White teachers at my schools rushed to give themselves credit for my intelligence, as they were firmly in the liberal camp of nurture, overcoming what they wouldn’t say out loud, which they thought was my Black nature of underachievement.
“You’re going to do great things, Rashford,” they’d all say. It was a miracle that no one rubbed my head for luck. It was clear that in future years, they’d use me in some way to advance themselves.
“See, I was a crucial component in Rashford’s genius when I taught him his multiplication tables. So, as we can all see, I deserve that raise.”
Mrs. Anderson was different. As the years passed, the books and the lessons I learned from her became more challenging. I realized that this wasn’t just about me.
“I want you to understand how white America wants you to think about itself. Do you see yourself in these stories?”
“No.”
“Then know that they don’t want to see you in their world. They don’t want to see you in their present, past, and, most importantly, future. It’s up to you as a black boy to change that.”
Soon, it wasn’t enough to read the books, but my brain asked questions as I read. How come the books I read, the ones where white characters were the heroes, didn’t have black friends? Or live in a world where black people lived. Or how come the Black people couldn’t be the adventurers or the detectives or the heroes?
I’d dig into the front pages to read the copyright date.
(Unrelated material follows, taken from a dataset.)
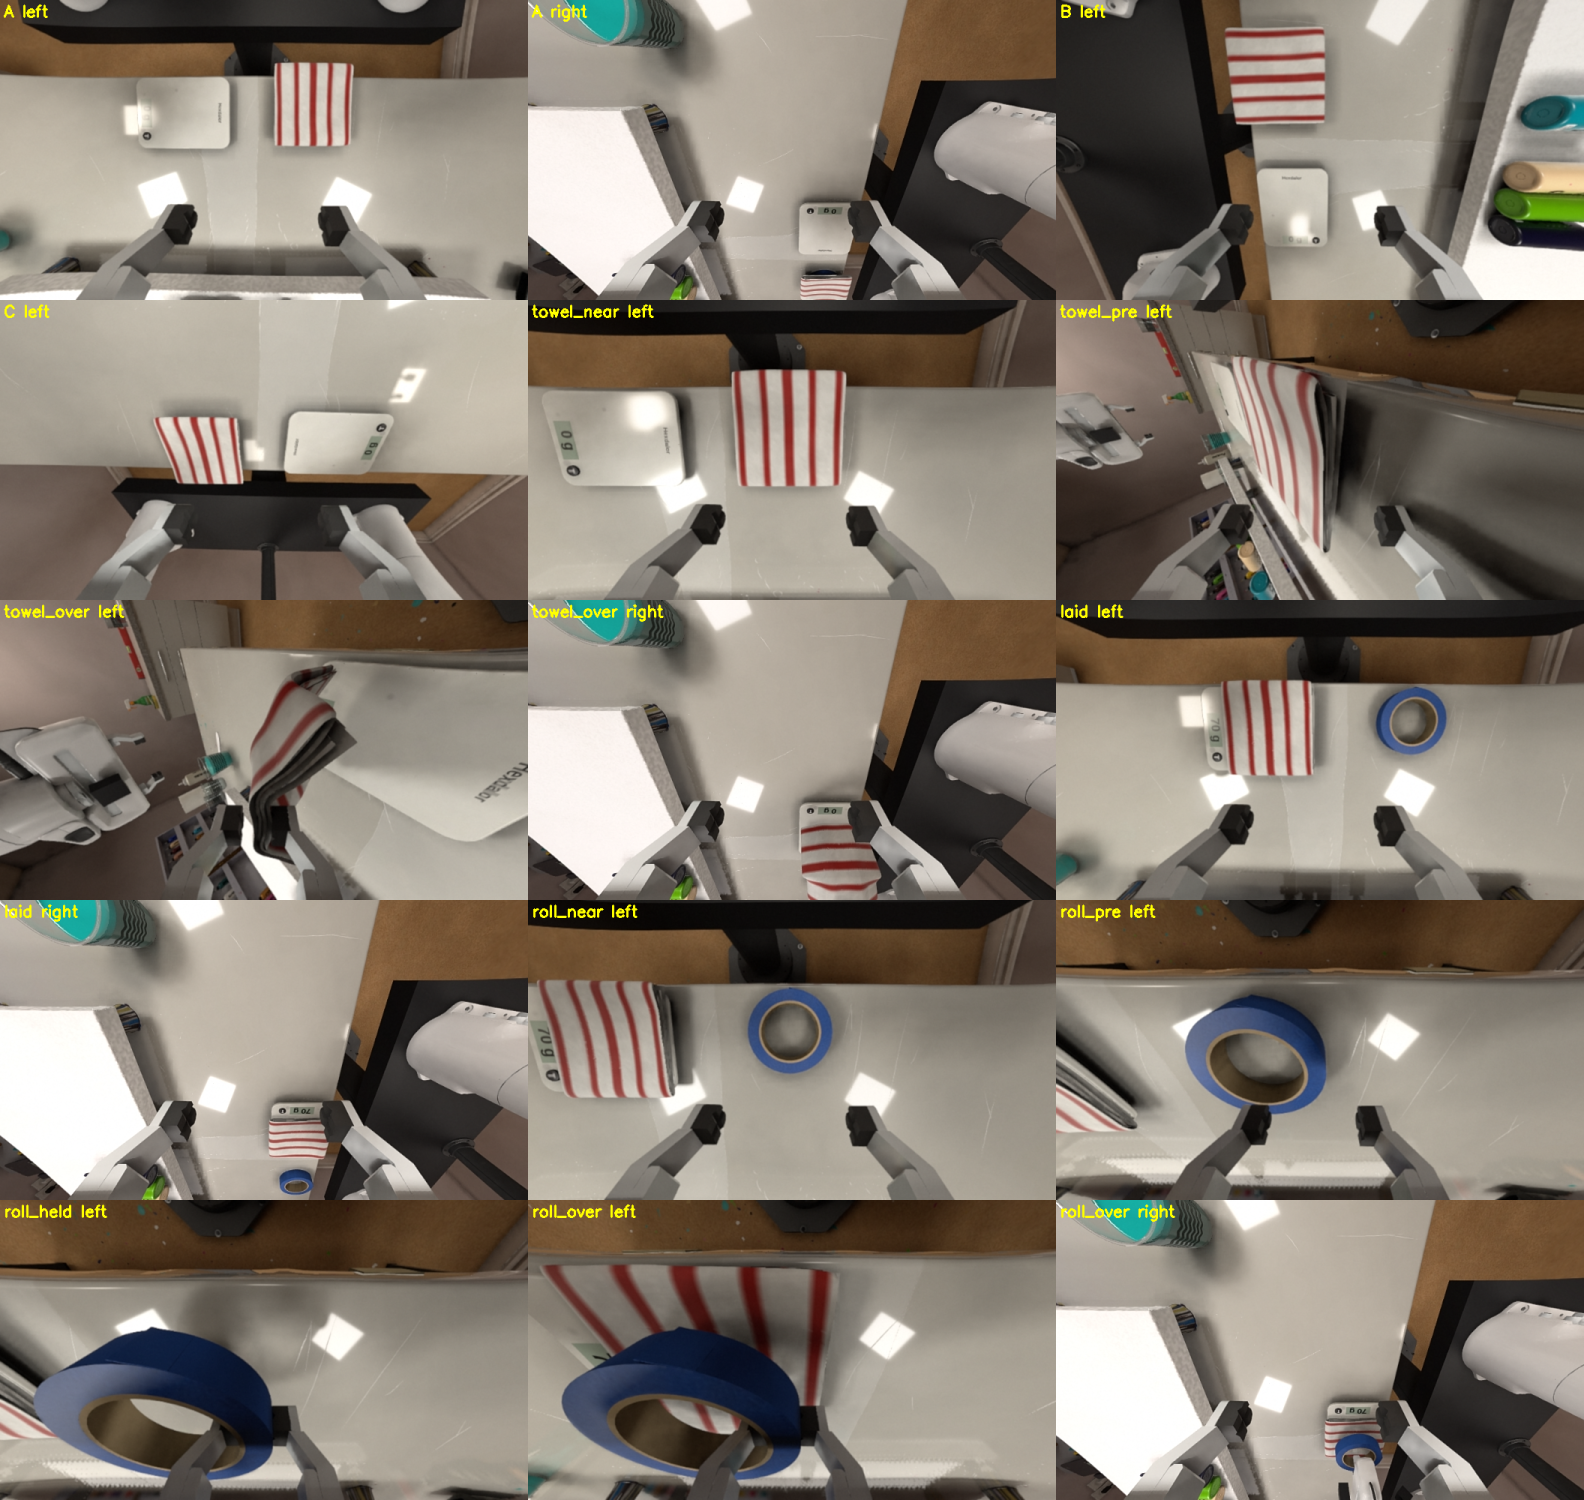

A 1943 version told me that there wasn’t much of an effort to make social justice a thing, but a 1959 copyright said to me that the doldrums of the mythical bucolic 1950s were falling away. The bloody faces of black children facing the rabid dogs of Bull Connor started to inform the authors and their stories.
Black characters, still written through the aspirational yet segregationist lens of white writers, started to come to the fore, with their forced and on-the-nose sense of humanity designed to assist white children traumatized by black suffering. But still, they remained white.
Very white.
“The box is of their making, and I want you to be able to see how they constructed it. It would be best if you didn’t think outside the box. It would be best if you didn’t recognize that a box exists. Don’t accept limitations imposed by others,” said Mrs. Anderson.
Mrs. Anderson added lessons through the years, but this statement would be her constant admonishment to me. My guiding light as I grew taller toward the sun.
To this day, I chant this in the morning when I wake up. And I chant this when I go to sleep at night.
Don’t recognize that the box exists.
Don’t accept limitations imposed by others.
Don’t recognize that the box exists.
Don’t accept limitations imposed by others.
White people aren’t magic.
Fame is corrosive.
The last bit was what stuck with me the most and the longest. I had firsthand knowledge that fame was corrosive. I saw it in how it corrupted Mother. I saw it in the famous people she brought around me, so I could spell subterfuge or supercalifragilisticexpialidocious. I saw it throughout my academic life. Fame corrodes everything from your ego to your sense of right and wrong. And that’s why I decided to avoid it for as long as possible. And beyond the because answer, maybe that’s why I chose that bench. To keep me grounded, rather than feeling the fake euphoria of fame.